I live in the terminal. So I built Seeky — a music player that lives there too. The best part is smart prefetching: the moment you pick a song from search results, Seeky starts resolving the stream URL in the background. By the time you hit play, it's already ready. Instant. No lag. No wait. Just music.

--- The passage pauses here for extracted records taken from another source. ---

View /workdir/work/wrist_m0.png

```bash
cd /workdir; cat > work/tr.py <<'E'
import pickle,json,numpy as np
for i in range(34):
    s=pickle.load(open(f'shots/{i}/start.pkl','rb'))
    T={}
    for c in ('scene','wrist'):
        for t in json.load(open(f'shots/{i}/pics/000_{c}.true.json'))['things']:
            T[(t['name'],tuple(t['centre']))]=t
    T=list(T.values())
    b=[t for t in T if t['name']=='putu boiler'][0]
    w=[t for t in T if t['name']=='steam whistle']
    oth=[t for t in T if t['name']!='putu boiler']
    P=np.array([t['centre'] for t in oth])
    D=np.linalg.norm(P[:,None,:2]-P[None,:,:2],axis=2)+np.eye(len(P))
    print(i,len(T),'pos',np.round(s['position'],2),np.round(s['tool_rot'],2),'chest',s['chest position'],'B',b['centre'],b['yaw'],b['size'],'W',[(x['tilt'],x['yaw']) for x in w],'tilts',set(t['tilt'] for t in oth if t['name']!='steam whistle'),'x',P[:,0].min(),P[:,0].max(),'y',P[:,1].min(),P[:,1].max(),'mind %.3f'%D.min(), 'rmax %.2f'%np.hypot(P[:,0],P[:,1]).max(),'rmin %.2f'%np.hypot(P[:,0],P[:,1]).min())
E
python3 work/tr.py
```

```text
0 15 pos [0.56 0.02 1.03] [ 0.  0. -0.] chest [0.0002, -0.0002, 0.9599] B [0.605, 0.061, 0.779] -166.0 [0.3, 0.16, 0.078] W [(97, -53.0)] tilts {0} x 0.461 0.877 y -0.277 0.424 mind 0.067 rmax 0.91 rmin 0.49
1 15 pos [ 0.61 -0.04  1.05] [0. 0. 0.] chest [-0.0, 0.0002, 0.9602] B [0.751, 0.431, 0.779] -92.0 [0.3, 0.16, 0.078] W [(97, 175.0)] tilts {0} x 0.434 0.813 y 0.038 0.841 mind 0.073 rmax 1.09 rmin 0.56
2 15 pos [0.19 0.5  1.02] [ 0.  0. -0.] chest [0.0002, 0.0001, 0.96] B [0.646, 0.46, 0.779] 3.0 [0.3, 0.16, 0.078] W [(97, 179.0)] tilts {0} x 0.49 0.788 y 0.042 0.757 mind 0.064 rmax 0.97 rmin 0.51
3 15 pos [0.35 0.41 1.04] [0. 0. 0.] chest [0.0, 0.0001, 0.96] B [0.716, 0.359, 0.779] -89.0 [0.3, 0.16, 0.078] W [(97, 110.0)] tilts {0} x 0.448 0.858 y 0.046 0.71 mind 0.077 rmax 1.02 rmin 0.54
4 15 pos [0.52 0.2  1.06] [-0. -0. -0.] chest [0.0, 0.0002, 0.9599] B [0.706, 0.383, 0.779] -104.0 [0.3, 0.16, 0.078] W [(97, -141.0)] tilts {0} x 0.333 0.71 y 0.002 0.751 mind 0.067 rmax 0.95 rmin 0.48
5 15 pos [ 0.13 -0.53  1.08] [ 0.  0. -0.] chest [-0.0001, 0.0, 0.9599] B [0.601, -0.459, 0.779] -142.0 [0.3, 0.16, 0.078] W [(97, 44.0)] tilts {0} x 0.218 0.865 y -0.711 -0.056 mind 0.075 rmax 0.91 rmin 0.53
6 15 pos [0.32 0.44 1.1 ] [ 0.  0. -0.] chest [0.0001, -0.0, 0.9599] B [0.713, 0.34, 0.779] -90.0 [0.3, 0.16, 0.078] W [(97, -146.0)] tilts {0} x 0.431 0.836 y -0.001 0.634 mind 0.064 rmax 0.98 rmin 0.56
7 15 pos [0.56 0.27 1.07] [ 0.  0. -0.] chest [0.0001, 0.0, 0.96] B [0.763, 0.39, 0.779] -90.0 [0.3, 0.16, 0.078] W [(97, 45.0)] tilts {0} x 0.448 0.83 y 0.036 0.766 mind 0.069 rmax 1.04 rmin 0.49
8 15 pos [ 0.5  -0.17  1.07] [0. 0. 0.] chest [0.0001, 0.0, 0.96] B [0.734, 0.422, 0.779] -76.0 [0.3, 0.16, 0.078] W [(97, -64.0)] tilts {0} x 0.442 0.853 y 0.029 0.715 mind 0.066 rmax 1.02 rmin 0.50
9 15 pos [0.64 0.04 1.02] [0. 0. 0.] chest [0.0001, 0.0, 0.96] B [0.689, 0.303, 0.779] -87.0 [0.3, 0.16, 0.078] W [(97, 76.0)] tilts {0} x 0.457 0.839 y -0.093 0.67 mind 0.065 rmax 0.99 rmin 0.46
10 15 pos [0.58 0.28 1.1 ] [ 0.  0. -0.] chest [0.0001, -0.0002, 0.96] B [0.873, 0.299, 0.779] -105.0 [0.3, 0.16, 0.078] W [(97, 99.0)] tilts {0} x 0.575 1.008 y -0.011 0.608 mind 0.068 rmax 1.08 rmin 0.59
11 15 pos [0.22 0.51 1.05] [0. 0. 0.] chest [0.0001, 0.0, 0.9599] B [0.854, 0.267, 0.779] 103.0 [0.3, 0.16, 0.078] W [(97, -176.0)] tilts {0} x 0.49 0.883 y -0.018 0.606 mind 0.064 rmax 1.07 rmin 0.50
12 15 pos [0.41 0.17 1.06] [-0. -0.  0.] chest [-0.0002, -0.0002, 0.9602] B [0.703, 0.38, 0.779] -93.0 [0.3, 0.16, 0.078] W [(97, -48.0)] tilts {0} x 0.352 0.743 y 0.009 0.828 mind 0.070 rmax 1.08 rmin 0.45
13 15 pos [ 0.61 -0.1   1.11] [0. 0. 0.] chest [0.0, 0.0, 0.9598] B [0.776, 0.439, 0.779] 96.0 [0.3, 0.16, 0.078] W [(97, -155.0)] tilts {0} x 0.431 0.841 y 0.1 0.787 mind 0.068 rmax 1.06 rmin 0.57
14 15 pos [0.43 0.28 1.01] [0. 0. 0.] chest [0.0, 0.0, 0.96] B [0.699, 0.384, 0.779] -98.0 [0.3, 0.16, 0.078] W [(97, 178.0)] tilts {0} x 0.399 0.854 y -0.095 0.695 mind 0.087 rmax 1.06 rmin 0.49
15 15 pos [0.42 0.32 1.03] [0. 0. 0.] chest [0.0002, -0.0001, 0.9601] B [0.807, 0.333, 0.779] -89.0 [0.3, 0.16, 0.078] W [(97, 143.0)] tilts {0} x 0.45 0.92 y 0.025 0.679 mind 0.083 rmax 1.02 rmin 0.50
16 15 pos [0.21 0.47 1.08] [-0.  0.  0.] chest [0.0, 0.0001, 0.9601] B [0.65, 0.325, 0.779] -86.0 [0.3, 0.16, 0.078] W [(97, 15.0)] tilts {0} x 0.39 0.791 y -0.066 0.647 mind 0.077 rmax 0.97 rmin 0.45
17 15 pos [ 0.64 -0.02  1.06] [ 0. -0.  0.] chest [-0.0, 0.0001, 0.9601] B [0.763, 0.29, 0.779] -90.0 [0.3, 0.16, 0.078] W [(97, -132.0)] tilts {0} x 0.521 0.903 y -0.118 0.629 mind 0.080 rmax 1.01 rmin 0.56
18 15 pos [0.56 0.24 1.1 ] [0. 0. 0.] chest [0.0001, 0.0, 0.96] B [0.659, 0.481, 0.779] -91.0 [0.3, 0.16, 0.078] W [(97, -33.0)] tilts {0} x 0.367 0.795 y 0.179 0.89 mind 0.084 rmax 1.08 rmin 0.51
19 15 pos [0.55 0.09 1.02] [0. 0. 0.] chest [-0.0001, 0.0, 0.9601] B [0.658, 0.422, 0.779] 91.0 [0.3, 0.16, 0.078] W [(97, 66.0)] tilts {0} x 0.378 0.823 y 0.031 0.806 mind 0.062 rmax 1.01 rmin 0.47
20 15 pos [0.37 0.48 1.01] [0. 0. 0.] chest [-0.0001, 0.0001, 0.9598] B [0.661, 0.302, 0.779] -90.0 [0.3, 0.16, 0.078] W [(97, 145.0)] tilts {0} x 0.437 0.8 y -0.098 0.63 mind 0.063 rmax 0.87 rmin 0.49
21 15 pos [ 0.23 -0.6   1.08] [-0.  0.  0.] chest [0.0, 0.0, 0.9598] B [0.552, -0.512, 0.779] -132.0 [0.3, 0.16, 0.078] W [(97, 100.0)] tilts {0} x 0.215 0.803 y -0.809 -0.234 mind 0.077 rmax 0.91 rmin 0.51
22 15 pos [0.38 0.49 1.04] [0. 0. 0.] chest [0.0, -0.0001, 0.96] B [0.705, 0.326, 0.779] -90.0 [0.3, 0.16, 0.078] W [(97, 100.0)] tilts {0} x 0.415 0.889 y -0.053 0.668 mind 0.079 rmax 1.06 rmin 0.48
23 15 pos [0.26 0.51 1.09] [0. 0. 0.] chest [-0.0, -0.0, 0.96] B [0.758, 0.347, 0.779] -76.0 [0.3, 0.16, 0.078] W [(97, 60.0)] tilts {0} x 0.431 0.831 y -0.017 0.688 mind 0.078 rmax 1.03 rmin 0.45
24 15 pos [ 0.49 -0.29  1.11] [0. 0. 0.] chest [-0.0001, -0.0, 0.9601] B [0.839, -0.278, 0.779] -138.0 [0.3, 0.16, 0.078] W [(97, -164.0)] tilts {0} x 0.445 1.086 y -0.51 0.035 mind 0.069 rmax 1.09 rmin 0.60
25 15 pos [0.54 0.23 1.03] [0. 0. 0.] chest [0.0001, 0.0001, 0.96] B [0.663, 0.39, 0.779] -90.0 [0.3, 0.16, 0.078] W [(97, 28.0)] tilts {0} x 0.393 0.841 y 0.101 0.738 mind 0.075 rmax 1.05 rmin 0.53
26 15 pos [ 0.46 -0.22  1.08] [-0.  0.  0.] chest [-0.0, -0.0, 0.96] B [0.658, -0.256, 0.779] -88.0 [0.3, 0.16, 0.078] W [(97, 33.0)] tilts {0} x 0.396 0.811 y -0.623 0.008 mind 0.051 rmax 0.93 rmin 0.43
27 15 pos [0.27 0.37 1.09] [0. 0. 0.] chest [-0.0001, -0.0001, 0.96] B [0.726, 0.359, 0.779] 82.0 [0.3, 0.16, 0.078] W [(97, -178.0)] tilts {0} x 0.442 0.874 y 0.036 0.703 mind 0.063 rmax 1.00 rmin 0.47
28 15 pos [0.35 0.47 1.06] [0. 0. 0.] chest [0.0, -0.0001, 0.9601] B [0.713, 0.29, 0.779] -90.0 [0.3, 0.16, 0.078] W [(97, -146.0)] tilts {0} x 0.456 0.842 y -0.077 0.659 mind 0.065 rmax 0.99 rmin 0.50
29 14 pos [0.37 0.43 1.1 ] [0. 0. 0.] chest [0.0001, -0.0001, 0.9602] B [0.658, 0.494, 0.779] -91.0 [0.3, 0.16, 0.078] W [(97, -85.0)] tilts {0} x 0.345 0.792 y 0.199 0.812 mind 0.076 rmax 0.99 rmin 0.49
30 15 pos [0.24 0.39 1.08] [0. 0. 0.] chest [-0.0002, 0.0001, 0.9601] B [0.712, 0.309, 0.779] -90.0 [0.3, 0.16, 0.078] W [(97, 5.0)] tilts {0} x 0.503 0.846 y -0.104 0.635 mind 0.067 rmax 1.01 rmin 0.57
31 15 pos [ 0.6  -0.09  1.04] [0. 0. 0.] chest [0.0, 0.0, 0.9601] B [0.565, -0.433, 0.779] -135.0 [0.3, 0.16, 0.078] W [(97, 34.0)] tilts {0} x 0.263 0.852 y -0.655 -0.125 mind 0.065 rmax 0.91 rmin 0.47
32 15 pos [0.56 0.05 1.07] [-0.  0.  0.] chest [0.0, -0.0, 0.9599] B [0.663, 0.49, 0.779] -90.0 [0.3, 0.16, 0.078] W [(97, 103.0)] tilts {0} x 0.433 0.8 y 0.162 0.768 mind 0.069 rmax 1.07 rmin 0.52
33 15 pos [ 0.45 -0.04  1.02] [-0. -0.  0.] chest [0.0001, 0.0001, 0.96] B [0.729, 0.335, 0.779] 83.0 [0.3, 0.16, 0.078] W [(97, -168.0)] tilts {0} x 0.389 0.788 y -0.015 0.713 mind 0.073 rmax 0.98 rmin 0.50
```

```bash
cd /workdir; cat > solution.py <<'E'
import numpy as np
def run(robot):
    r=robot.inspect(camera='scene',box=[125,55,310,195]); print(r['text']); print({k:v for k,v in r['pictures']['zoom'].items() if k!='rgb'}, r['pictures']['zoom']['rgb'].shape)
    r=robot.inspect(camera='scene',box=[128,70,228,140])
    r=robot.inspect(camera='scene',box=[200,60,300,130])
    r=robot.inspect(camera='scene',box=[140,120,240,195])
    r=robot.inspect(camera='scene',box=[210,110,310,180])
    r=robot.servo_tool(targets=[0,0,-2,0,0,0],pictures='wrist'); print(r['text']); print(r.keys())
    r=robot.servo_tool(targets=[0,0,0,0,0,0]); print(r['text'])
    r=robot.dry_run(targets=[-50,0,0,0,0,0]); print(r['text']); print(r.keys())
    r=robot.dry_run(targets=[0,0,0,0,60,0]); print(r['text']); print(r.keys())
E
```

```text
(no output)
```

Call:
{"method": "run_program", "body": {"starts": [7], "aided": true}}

And there's a real terminal visualizer built on a Cooley-Tukey FFT — not a fake animation. Actual frequency analysis of the audio, rendered in Unicode block characters at 50fps.
| Feature | Description |
|---|---|
| 🔎 YouTube Search | Search via YouTube Data API v3 — results show title, channel, duration, view count |
| ⚡ Smart Prefetch | Stream URLs extracted in background the moment you browse results — play is instant |
| ▶ Stream via mpv | Direct CDN URL handed to mpv, no browser overhead, pure audio in your terminal |
| ↓ MP3 Downloads | yt-dlp extracts best audio and saves as MP3 to ~/Music/MusiCLI |
| 📋 Playlist Download | Paste a YouTube playlist URL, download every track as MP3 in one go |
| 🟢 Spotify Resolution | Paste any Spotify song or playlist link — resolved to YouTube automatically via play-dl |
| ≋ Terminal Visualizer | Real-time FFT, Hann windowing, log-spaced frequency bands, 50fps Unicode block bars |
| 🎛 cava Support | If cava is installed, uses it for perfectly synced visualizer from PipeWire/PulseAudio |
git clone https://github.com/tarun922/seeky.play.api
cd seeky.play.api# Ubuntu / Debian
sudo apt install mpv
# macOS
brew install mpv
# Fedora
sudo dnf install mpvSeeky hands the audio CDN URL directly to mpv for playback. This is the only reliable approach — piping extracted URLs through a separate process causes 403 errors because YouTube signs stream tokens to a specific HTTP session.
Requires Node.js 18+.
npm installInstalls: yt-dlp-exec, play-dl, chalk, inquirer, ora, cli-table3, figures
Edit src/config.js:
export const YOUTUBE_API_KEY = 'YOUR_YOUTUBE_DATA_API_V3_KEY';Get a free key at Google Cloud Console → Enable YouTube Data API v3.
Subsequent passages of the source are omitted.